Siege of CawnporeThe Siege of Cawnpore was considered to be an important part of the Sepoy’s Mutiny in 1857. When Nana Sahib captured Cawnpore, British forces surrendered to him and he promised them that they will be shifted safely to Allahabad. As the journey was commenced, they were attacked by rebel forces and many of them lost their lives in that incident. It was indeed an unpleasant event of siege of Cawnpore.
Cawnpore was an important garrison town situated on the Grand Trunk Road and Grand Trunk Canal beside the river Ganges and lay on the approaches to Punjab, Sind and Oudh provinces.
In 1857, British ruled two-thirds of India through East India Company. The remaining part of the country was under the control of princes with whom the British had an alliance. The year 1857 was an eventful year in the history of Indian people. It was in that year that the great armed uprising took place against the British rule in India. It began on 10th May 1857 at Meerut with the mutiny of Indian soldiers or ‘sepoys’ as the British used to call them. Next day these soldiers marched into Delhi where they were joined by the soldiers stationed at Delhi. The city of Delhi passed into their hands. The unrest against the British rule that had been brewing for a long time now broke out into a revolt. It was by far the most widespread challenge to the British rule. It brought together soldiers of different regions and many rulers and chiefs of different states and principalities to fight for the common aim of overthrowing the British rule. Many other sections of Indian society- landlords, peasants, artisans, scholars- joined the revolt. Because of the widespread and popular nature of the revolt, some consider it the first Indian war of Independence.
The battle at Cawnpore was led by Nana Sahib, the adopted son of Peshwa Baji Rao II. Being a brave and determined general, Nana Sahib captured the fort and declared himself the Peshwa. From then onwards the British were held in captivity.

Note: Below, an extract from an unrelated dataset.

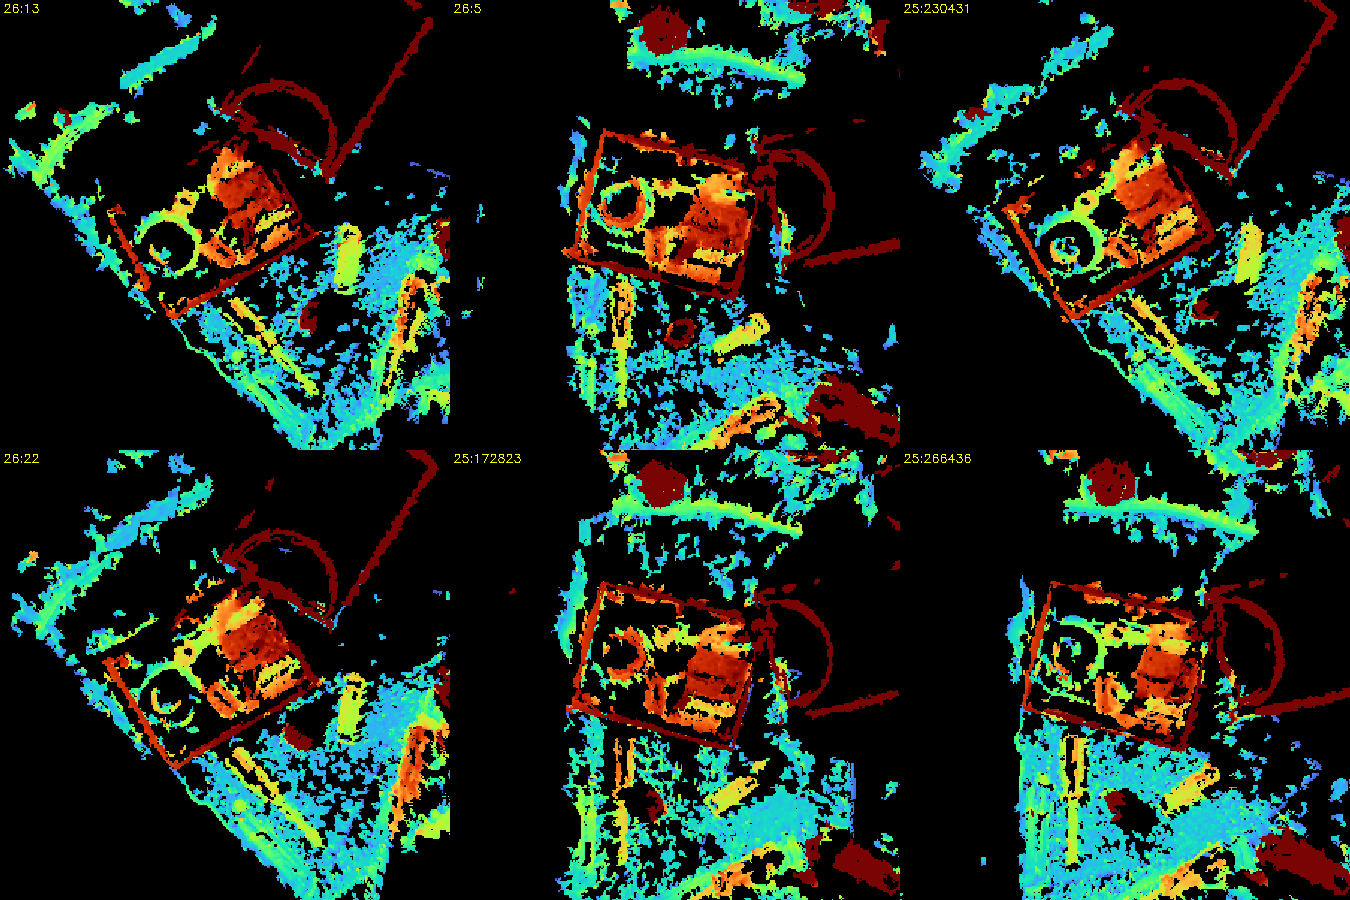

The British contingent in Cawnpore had altogether 900 people which included military men, women, children merchants, business owners, drummers, engineers and others.

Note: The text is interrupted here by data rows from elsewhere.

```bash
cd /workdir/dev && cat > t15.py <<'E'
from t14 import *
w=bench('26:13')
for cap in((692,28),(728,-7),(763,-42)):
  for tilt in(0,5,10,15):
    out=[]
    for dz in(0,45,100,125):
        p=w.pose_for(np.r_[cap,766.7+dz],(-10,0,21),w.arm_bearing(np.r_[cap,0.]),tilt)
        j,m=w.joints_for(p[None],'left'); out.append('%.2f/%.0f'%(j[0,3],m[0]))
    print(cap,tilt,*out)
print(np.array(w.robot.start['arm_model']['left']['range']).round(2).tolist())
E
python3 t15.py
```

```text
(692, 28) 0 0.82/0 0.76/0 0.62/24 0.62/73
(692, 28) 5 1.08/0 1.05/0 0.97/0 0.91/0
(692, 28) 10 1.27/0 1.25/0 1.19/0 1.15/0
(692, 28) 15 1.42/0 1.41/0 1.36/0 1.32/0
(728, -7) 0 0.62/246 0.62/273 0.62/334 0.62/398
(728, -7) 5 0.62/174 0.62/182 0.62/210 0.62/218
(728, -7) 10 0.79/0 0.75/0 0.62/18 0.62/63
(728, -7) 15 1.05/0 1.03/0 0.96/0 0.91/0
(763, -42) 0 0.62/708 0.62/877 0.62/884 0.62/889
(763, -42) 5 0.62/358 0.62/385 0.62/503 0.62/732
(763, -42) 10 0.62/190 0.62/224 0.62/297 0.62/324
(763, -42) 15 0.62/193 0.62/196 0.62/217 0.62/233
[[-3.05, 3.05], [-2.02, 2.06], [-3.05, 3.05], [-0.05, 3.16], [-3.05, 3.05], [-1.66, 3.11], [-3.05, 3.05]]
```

During siege the British felt that the magazine situated in the northern part of Cawnpore would help them to defend better. This place was surrounded by thick walls and had lot of ammunition and the local treasury. But General Wheeler wanted to take shelter in the southern part of the city which was not that safe. This area didn’t have proper sanitary facilities. There was only one well situated here resulting in the scarcity of water. The entrenchment that the British chose to stay in, was clearly visible to the buildings situated in the surrounding area.
Though there were many other safer places in Cawnpore, General Wheeler had chosen this area and this idea of his, still stands controversial. The reasons for this choice could be: expecting the reinforcements to arrive from the southern region of the city and thinking that the Indian soldiers would collect the money and ammunition and march towards Delhi as the Sepoy’s movement was becoming stronger over there. Therefore, he was not prepared for such a siege which lasted long.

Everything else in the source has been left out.